A predicted structure was parsed into domains by
Protein Domain Parser (PDP) [59]. Since some transcription factors did not have homologous templates
found in PDB, DOMAC [60], an accurate ab initio
domain prediction tool, was also used to predict
domains for each transcription factor.
The protein sequences in the same family were
aligned by MUSCLE [53] and visualized by WebLogo
[61]. A consensus sequence was derived from the multiple sequence alignment by selecting the most frequently
appeared amino acid at each position.

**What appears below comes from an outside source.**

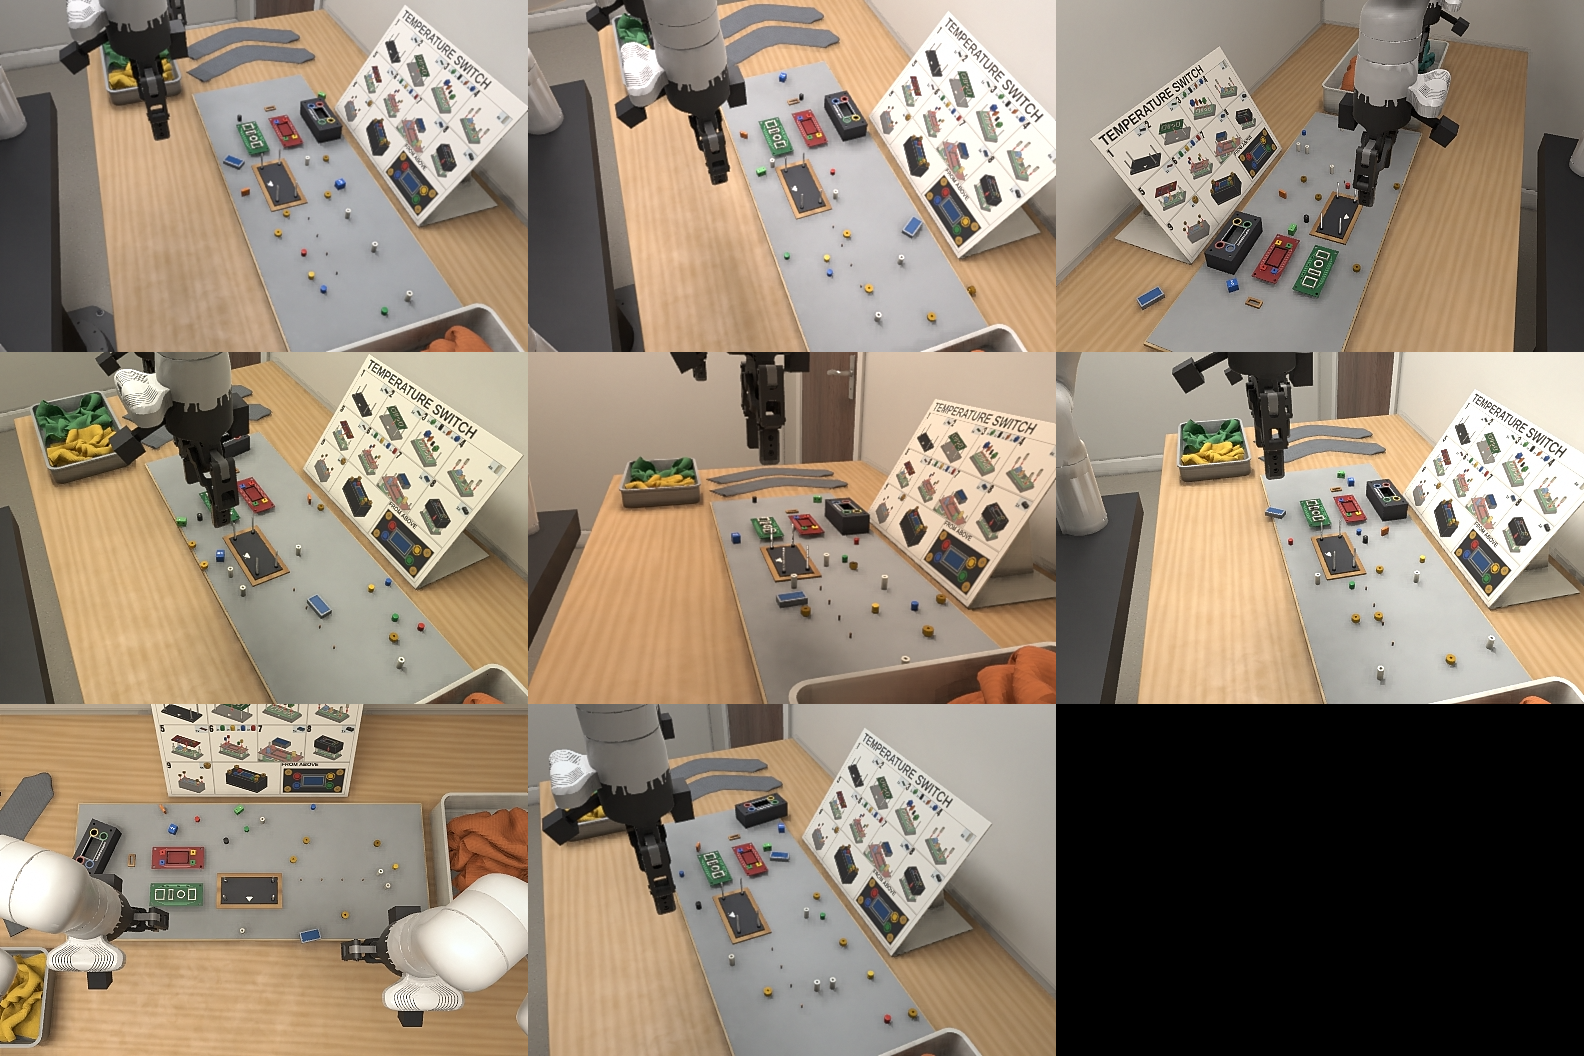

The multiple
sequence alignments were also used to identify the conserved signatures (likely the DNA binding domains) for
each family.
All of the bioinformatics tools incorporated to construct SoyDB can be used to automatically annotate
other species in the future.
Links to External Databases and Datasets
In order to annotate the functions of soybean transcription factors, each TF protein sequence was searched
against the soybean TF database PlantTFDB, NCBI
known EST sequences, and other general protein databases by PSI-BLAST or TBLASTN. The external protein
databases include Swiss-Prot [32], TAIR [33], RefSeq
[24], SMART [34], Pfam [27], KEGG [35], SPRINTS
[36], EMBL [37], InterPro [38], PROSITE [39], and
Gene Ontology [20]. Web links to these databases were
created when the same transcription factor or its homologous proteins were found in them; and for each database or EST dataset only the PSI-BLAST or PBLASTN
hit with the smallest e-values was listed in SoyDB. To
search the known EST sequences, PSI-BLAST was first
used to build a position-specific score matrix for each
transcription factor. TBLASTN was then used to search
each protein sequence against three known EST datasets: EST human, EST mouse, and EST others. GenBank
[62] web page of each EST hit was linked to SoyDB
website. The gene expression of a subset of TF genes
(about 1,000 TF genes) was recently published [63].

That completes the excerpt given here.